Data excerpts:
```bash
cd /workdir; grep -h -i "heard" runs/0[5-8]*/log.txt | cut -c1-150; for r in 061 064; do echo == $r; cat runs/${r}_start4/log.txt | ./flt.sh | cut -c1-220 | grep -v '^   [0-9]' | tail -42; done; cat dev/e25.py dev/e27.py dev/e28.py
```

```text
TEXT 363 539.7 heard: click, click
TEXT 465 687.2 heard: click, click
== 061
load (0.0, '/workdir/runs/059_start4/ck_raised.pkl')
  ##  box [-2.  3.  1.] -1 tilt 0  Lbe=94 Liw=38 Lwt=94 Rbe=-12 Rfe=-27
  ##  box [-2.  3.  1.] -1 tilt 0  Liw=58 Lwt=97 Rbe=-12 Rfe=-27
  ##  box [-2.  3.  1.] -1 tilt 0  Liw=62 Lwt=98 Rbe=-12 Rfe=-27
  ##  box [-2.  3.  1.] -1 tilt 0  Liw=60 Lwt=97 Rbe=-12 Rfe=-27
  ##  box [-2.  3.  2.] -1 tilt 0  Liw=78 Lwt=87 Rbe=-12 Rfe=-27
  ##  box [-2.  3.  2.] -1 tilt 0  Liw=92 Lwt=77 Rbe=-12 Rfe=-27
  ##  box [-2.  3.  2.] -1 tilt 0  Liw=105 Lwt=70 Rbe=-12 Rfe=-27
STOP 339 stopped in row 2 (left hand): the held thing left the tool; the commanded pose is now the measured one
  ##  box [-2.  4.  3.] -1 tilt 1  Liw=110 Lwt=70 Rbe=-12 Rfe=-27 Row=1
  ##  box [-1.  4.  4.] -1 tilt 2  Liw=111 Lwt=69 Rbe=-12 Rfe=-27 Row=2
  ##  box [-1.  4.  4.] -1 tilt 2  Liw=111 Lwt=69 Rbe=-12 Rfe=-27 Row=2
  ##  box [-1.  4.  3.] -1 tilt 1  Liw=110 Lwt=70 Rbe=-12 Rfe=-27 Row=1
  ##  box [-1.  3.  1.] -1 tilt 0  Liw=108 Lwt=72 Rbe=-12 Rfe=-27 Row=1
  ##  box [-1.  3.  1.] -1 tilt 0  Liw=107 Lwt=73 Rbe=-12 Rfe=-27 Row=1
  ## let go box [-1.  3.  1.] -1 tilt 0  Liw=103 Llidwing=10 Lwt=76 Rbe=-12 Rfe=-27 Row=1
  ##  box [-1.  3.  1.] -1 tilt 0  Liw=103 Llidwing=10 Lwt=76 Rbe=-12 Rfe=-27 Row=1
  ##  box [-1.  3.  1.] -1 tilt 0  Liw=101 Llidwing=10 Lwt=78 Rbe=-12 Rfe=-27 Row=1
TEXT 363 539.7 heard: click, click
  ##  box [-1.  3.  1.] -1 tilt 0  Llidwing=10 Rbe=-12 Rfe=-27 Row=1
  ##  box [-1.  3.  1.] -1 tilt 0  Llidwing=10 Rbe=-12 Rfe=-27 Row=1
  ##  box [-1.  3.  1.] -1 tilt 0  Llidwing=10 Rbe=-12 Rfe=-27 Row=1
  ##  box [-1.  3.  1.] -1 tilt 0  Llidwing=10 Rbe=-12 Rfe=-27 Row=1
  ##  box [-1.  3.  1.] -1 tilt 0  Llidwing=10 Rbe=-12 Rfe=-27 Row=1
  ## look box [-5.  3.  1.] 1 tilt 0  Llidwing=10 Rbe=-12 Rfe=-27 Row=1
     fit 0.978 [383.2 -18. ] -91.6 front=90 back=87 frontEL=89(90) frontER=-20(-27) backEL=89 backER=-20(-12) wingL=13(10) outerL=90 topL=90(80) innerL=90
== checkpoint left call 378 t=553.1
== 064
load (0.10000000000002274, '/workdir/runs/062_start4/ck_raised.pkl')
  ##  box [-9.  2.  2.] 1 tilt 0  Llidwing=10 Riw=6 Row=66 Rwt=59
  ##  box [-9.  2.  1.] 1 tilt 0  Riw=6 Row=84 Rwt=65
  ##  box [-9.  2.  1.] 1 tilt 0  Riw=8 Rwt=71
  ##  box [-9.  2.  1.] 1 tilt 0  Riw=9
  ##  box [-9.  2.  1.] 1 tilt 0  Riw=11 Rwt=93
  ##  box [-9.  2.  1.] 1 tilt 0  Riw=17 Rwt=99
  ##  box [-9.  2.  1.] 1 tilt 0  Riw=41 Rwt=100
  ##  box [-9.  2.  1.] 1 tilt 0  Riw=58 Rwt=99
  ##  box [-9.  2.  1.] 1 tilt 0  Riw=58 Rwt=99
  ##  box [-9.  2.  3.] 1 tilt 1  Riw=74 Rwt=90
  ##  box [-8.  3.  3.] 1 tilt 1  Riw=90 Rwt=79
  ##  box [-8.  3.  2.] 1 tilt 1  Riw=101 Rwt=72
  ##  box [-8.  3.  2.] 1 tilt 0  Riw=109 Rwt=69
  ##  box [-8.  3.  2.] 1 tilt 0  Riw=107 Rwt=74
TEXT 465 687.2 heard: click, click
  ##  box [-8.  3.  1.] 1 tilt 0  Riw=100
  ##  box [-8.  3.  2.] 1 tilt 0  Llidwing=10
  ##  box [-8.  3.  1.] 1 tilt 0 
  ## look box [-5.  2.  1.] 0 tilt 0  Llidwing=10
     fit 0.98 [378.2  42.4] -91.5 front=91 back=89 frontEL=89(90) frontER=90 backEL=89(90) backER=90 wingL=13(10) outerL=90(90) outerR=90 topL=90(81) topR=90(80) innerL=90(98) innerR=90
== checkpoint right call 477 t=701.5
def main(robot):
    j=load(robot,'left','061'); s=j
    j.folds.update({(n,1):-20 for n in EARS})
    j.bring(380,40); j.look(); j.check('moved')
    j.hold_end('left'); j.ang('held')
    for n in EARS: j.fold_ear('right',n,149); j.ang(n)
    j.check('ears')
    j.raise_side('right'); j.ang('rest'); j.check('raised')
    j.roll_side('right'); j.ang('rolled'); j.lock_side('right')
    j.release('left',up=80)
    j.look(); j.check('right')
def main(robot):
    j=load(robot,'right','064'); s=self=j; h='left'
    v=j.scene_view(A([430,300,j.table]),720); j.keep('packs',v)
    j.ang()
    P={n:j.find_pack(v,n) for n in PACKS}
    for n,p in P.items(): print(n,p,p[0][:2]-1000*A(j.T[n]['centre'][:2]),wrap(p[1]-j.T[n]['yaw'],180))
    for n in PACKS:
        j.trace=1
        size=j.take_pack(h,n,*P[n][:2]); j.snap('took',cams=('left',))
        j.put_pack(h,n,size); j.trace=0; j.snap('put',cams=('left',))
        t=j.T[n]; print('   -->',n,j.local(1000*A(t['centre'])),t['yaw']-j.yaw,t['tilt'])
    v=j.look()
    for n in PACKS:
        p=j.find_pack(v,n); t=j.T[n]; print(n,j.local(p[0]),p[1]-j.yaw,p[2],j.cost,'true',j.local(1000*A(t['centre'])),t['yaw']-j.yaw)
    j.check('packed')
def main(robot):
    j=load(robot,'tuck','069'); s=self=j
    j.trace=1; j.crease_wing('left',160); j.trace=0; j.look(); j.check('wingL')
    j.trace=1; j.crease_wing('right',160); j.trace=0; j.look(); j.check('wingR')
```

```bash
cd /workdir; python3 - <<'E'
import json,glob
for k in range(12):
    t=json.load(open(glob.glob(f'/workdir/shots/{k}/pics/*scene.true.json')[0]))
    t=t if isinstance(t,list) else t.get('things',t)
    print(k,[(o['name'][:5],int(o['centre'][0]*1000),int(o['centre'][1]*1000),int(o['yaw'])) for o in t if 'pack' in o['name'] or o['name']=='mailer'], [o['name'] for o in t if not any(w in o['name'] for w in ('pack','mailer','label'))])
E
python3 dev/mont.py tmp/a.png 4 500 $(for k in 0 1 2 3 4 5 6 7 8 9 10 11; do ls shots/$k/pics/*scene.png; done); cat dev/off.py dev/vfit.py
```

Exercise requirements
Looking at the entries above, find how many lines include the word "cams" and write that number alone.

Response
2